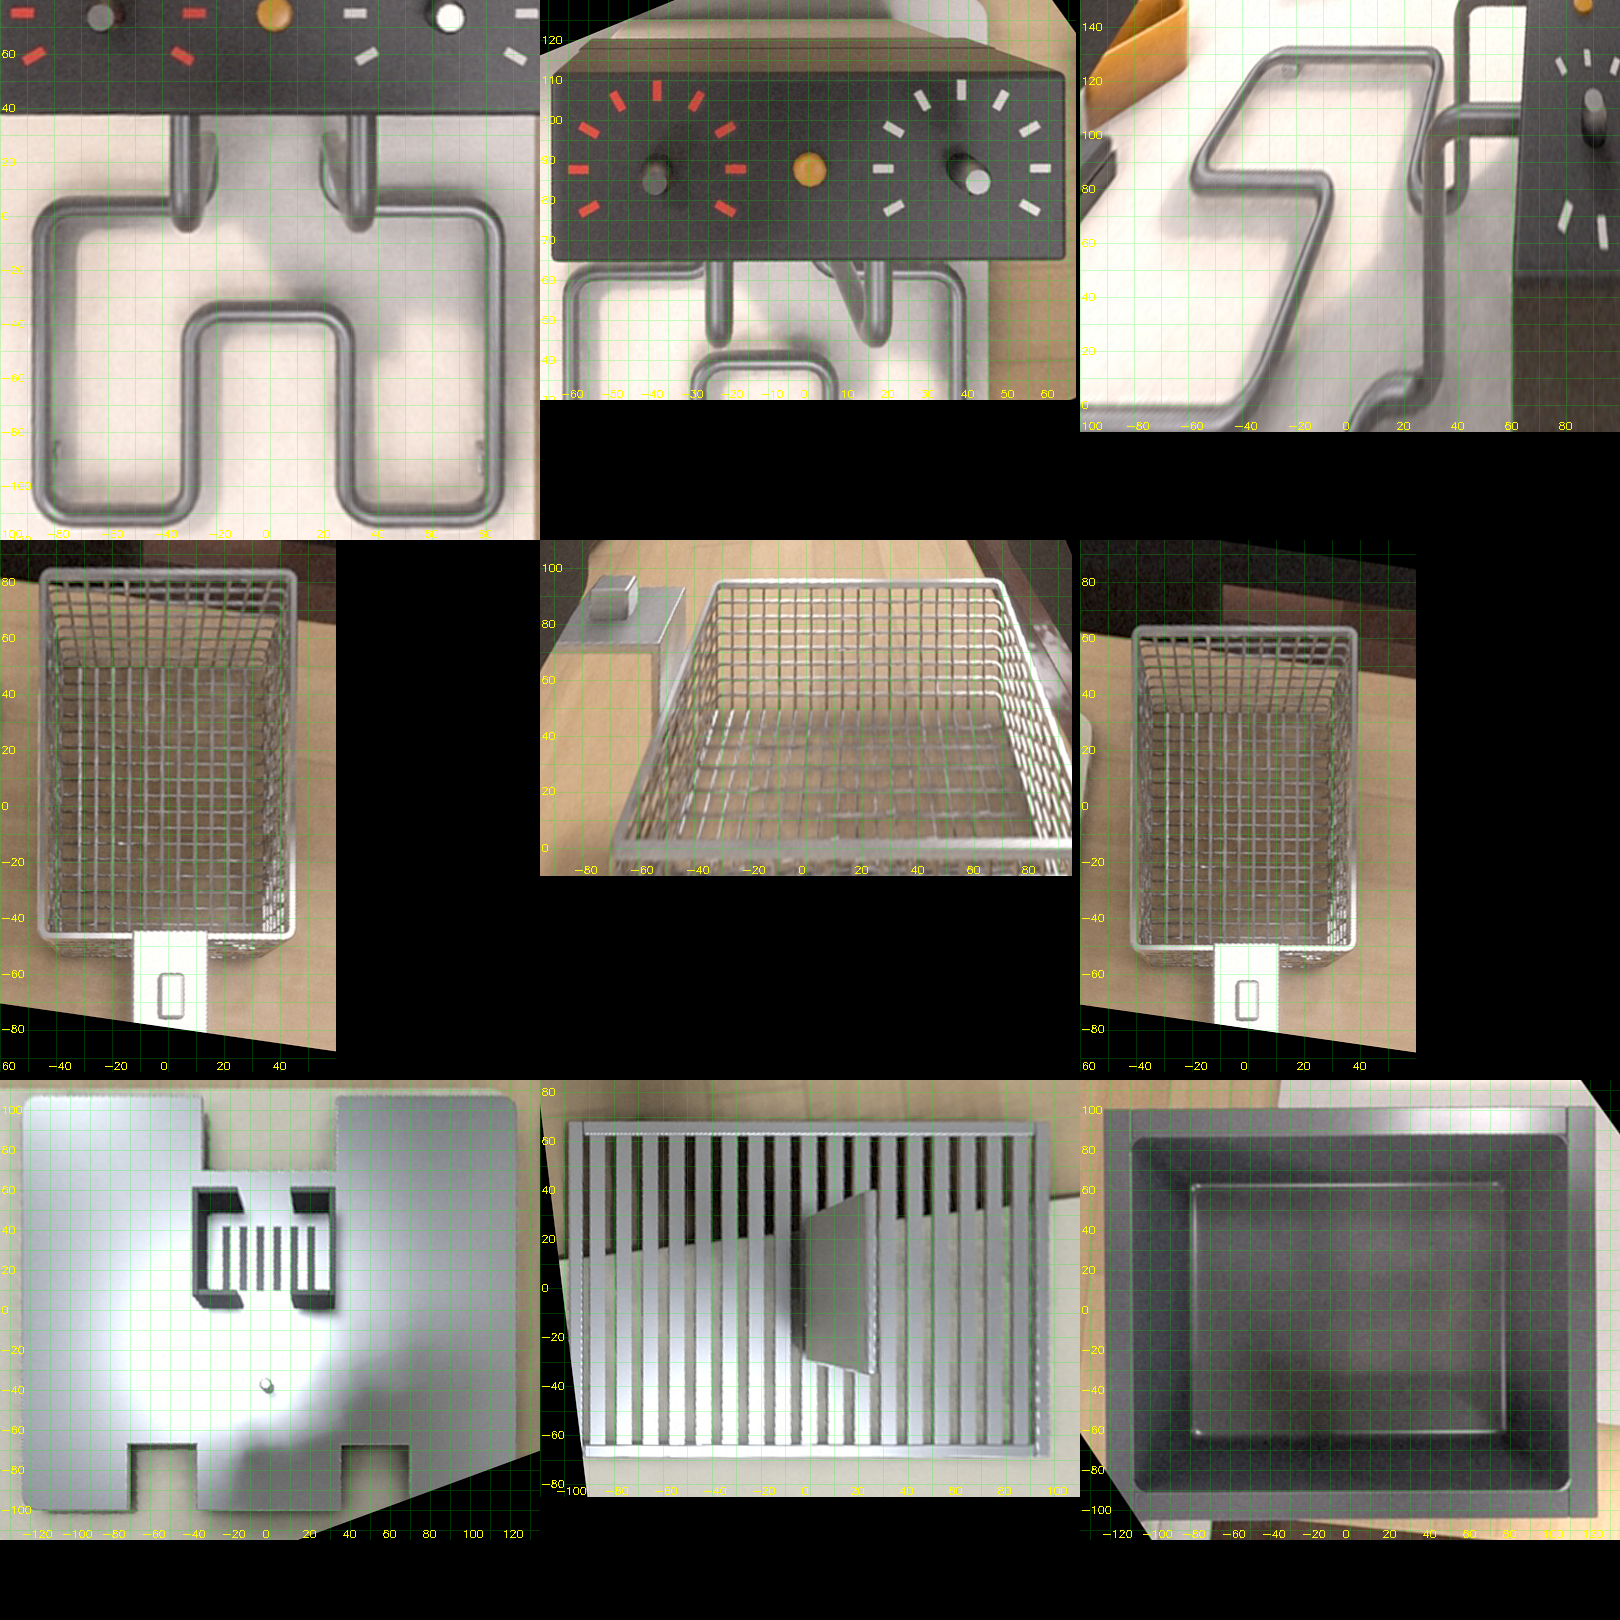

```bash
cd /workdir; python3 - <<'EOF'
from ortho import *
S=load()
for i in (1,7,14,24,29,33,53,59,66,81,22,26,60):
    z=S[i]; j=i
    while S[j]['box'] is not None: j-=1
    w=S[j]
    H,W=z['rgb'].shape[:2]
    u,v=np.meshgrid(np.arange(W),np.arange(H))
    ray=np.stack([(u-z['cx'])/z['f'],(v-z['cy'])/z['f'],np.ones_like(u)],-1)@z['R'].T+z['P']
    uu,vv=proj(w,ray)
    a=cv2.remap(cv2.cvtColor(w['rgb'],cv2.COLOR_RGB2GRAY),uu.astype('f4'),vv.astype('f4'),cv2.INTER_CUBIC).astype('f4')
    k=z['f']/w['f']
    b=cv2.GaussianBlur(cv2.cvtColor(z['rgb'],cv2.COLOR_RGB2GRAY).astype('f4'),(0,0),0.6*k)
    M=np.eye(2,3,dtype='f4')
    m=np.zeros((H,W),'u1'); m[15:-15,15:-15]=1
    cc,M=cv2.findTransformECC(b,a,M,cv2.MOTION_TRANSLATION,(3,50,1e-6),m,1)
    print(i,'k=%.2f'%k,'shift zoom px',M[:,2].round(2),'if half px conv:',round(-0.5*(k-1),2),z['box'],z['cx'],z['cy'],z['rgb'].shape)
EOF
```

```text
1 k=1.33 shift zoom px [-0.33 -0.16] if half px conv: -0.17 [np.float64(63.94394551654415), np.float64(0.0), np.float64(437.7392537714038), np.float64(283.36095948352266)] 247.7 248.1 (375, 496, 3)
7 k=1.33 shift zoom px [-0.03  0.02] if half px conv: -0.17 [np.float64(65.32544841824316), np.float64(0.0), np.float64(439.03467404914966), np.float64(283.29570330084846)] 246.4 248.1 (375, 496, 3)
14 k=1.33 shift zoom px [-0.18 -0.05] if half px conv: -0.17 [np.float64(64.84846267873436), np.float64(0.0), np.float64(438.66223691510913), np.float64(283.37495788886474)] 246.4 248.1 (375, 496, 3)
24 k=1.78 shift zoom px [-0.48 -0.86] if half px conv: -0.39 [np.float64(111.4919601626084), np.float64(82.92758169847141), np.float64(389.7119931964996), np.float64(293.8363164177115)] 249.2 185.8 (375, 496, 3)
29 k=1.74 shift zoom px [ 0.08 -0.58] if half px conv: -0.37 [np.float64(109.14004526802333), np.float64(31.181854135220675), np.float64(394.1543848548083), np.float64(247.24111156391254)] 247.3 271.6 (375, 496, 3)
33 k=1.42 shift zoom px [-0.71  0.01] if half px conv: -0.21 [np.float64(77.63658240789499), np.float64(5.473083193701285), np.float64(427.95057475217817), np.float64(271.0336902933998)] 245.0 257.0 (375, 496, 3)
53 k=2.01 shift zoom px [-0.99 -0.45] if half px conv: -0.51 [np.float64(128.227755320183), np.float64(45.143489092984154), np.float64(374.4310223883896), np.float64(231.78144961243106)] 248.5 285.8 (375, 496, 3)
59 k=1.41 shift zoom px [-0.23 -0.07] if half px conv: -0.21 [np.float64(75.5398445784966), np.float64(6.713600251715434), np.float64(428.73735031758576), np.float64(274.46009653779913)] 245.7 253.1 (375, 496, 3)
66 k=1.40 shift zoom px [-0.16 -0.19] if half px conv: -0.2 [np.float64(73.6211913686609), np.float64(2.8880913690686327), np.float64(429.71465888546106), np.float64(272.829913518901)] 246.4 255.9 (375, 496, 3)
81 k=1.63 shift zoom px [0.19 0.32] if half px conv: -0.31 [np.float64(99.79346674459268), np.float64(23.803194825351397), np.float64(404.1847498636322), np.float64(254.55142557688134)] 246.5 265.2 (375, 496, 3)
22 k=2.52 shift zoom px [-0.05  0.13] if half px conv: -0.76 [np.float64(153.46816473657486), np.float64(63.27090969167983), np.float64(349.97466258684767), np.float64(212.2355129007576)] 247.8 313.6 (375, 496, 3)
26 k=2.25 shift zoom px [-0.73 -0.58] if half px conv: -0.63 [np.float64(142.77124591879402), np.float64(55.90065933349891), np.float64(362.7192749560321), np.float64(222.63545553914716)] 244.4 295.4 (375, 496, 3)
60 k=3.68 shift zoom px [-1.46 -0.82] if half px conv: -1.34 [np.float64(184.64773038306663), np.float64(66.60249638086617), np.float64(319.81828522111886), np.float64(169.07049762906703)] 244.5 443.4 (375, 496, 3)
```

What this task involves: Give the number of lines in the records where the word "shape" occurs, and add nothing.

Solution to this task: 2